Since none of our guests from the Yeshiva had ever been here before, Baruch stopped there before coming home. Although most of the students were new this year, they were not strangers. I had met them all during the English department’s Shabbaton in Tekoa, just two days earlier. One of the expected young men was a no-show, so I quickly removed one place setting from the table.
Monday evening everyone arrived at once. It seemed like a large crowd. By the time Baruch came in, at the end of the line, I didn’t need him to tell me we had three extra guests. That made eleven people to fit around our table, a table made to seat eight people comfortably when the extra leaf is in place, and ten if they don’t mind a little crowding.
While Baruch, with the help of several guests, added three place settings and chairs to the table, the sister of one of the students came into the kitchen to help me. She is spending this year working as an intern at a high-tech company in Tel Aviv, and had stayed overnight with us during the summer. That weekend, as now, she helped with last minute preparations for the meal. While she washed three wine glasses, I put six or seven chicken schnitzels on the plata, and got the salads out of the refrigerator.
I moved the symbolic foods for the holiday to the table: apples, to dip in honey so we have a sweet year and pomegranate, so our merits increase to the number of seeds in a pomegranate. Some of the foods are eaten because their Hebrew or Yiddish name lends itself to a fortuitous play on words. Thus, we also eat carrots and black-eyed peas to increase our merits, beets so our enemies will be removed, dates so that our enemies will come to their ends, and pumpkin or another gourd so that decrees against us will be torn up.
Everybody had enough to eat. If Rosh HaShanah is a sign for the rest of the year, this was going to be a year of good food and stimulating conversations with good friends.
Lunch the second day was Daniel, Aliza, and their four children. Two friends our age also came from the Yeshiva, one of whom was expected. But we had enough leftover pot roast and roast chicken, plus another package of store-bought chicken schnitzel for the main courses, enough salads, and enough cake and apple pie for dessert to make sure no one went away hungry.

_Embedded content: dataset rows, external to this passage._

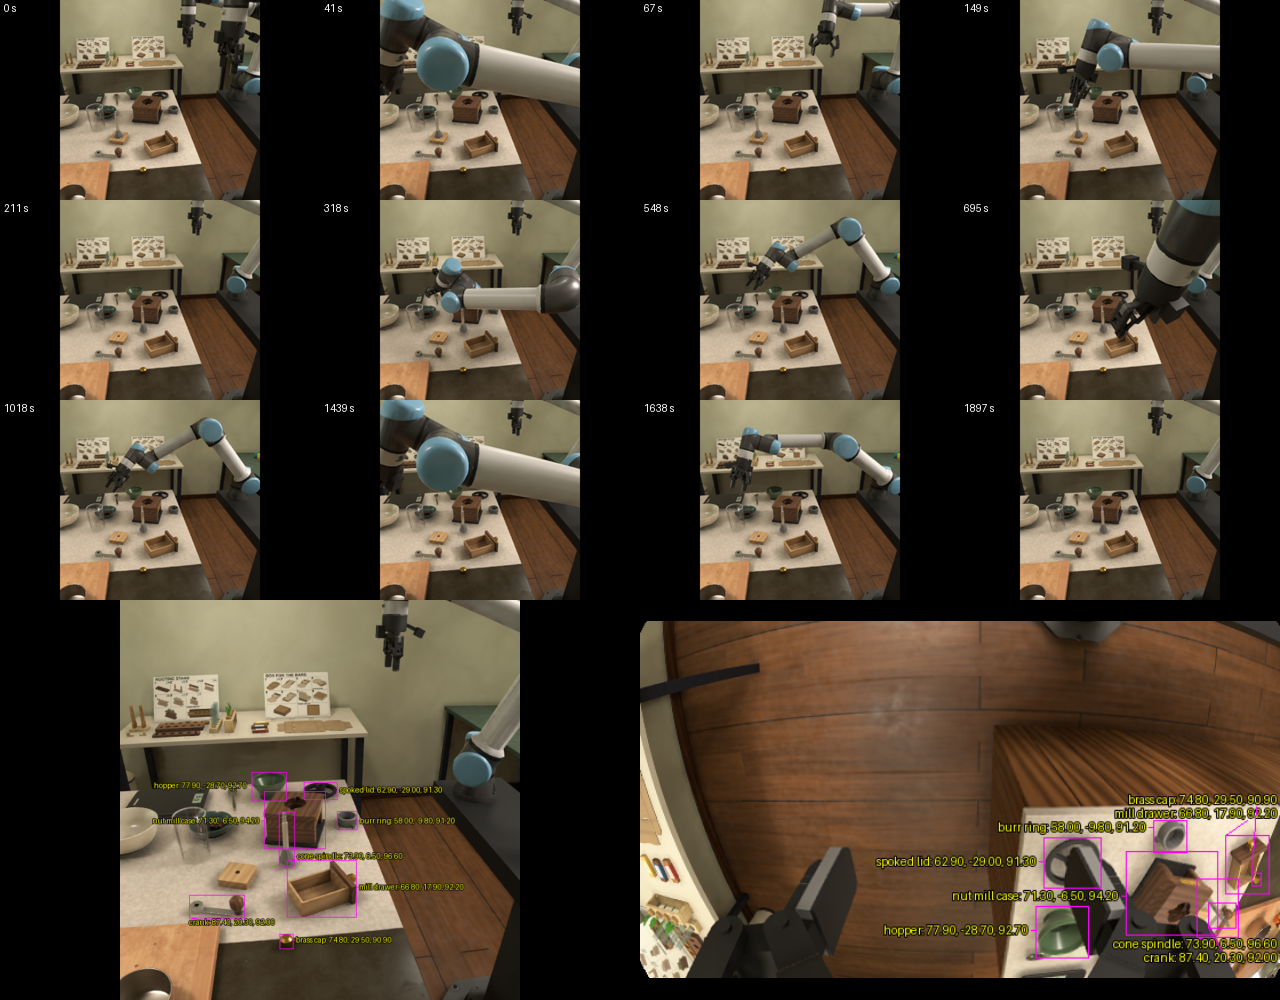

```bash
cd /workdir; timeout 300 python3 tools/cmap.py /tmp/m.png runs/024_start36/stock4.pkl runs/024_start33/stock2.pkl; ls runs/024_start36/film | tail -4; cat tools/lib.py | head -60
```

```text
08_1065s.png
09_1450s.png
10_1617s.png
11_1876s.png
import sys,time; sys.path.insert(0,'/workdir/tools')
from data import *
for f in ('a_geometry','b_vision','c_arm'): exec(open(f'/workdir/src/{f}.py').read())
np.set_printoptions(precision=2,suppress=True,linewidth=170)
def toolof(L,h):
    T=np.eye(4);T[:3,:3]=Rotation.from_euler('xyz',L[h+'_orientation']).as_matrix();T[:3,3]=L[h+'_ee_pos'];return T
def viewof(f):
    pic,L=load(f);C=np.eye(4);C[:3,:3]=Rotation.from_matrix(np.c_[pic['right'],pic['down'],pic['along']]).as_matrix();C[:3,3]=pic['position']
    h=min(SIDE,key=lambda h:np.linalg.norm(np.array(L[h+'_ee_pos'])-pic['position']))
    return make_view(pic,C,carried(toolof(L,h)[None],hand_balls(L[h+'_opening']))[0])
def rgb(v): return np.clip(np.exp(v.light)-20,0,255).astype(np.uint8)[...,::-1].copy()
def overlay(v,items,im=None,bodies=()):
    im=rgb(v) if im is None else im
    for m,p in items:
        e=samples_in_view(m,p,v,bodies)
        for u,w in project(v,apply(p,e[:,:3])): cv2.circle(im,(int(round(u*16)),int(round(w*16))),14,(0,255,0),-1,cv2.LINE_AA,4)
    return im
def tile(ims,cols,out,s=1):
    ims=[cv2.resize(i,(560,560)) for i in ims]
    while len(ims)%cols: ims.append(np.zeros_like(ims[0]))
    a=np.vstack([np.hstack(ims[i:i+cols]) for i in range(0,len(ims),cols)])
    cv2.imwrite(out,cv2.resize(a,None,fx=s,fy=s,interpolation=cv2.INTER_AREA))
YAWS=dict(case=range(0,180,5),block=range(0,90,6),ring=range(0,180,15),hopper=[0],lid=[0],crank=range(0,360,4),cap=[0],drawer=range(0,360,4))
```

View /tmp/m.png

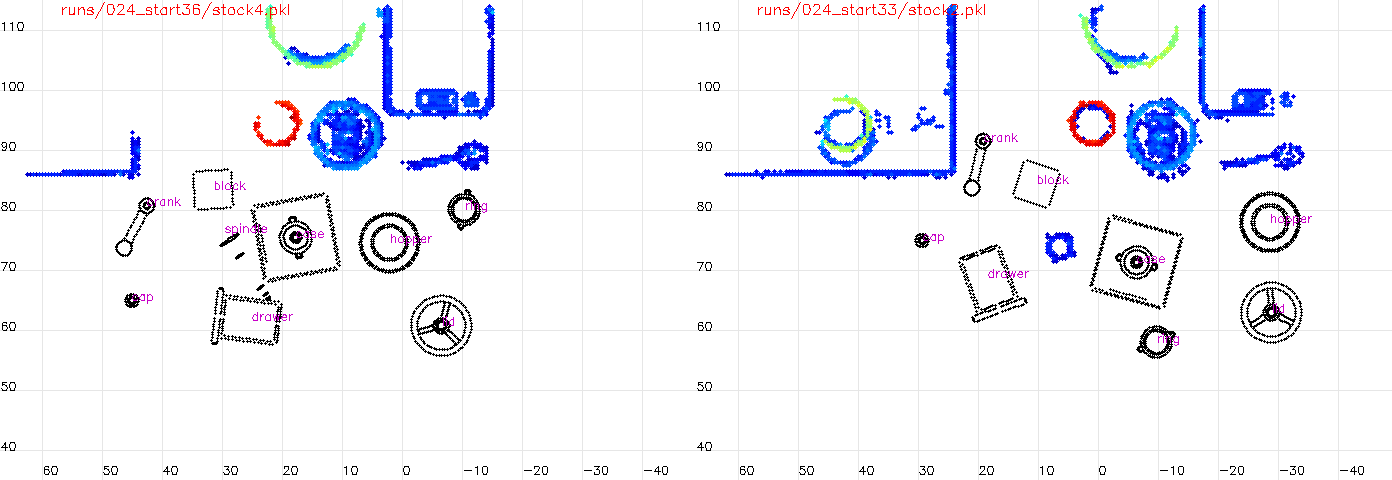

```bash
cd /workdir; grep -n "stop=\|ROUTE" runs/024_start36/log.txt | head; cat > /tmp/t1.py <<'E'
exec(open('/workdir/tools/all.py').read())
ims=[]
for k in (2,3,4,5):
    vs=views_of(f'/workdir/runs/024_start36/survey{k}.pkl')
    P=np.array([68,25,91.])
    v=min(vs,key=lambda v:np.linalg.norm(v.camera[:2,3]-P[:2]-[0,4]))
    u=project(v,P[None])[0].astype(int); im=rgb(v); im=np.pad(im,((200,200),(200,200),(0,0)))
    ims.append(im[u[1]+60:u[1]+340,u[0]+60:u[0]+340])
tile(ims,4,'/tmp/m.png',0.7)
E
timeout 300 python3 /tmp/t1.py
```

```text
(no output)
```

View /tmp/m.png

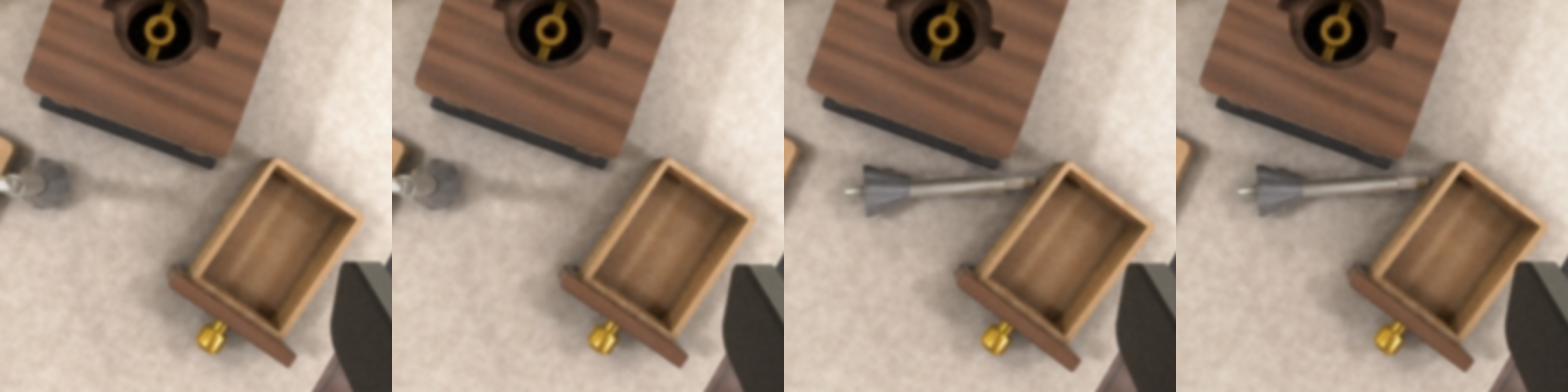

Later I reflected on the holiday. We served meals to 22 guests, plus Baruch and me at each meal. Five states and eight different countries–Switzerland, Poland, Germany, India, Namibia, South Africa, the US, and Israel (native born)– were represented at the table. We all spoke English, with an occasional smattering of Hebrew thrown in for good measure.
Thank G-d for the stores that sell disposable dishes and flatware. If not for them, I’d have spent half the holiday washing dishes and silver. As it was, I had to wash all our silver kiddush cups, the wine glasses, and every serving spoon, bowl, and plaltter that we own, twice.
Hachnasat orchim, hospitality to guests, is considered an important mitzvah. In the morning prayers every day, we include this in the list of mitzvot whose “fruits a person enjoys in this world but whose principal remains intact for him in the World to Come.” We have been in the habit of inviting friends, Yeshiva students, and Birthright participants to fulfill the mitzva. And it’s always fun to see what we have in common with people from all over the world, and to learn how people manage in places where there are few Jews.
Of course, I’m not the only one who cooks for an unknown number of people on Shabbat and holidays. I was discussing the situation last week with Ruth, who lives in the Old City. Her late husband frequently brought tourists who were at the Kotel home for Shabbat dinner, so she was always prepared for extra guests. She said, “But of course, you always know in advance the number of people who will be at your table—many!”
So I’m not the only woman in Jerusalem who counts, ”one, two, many!”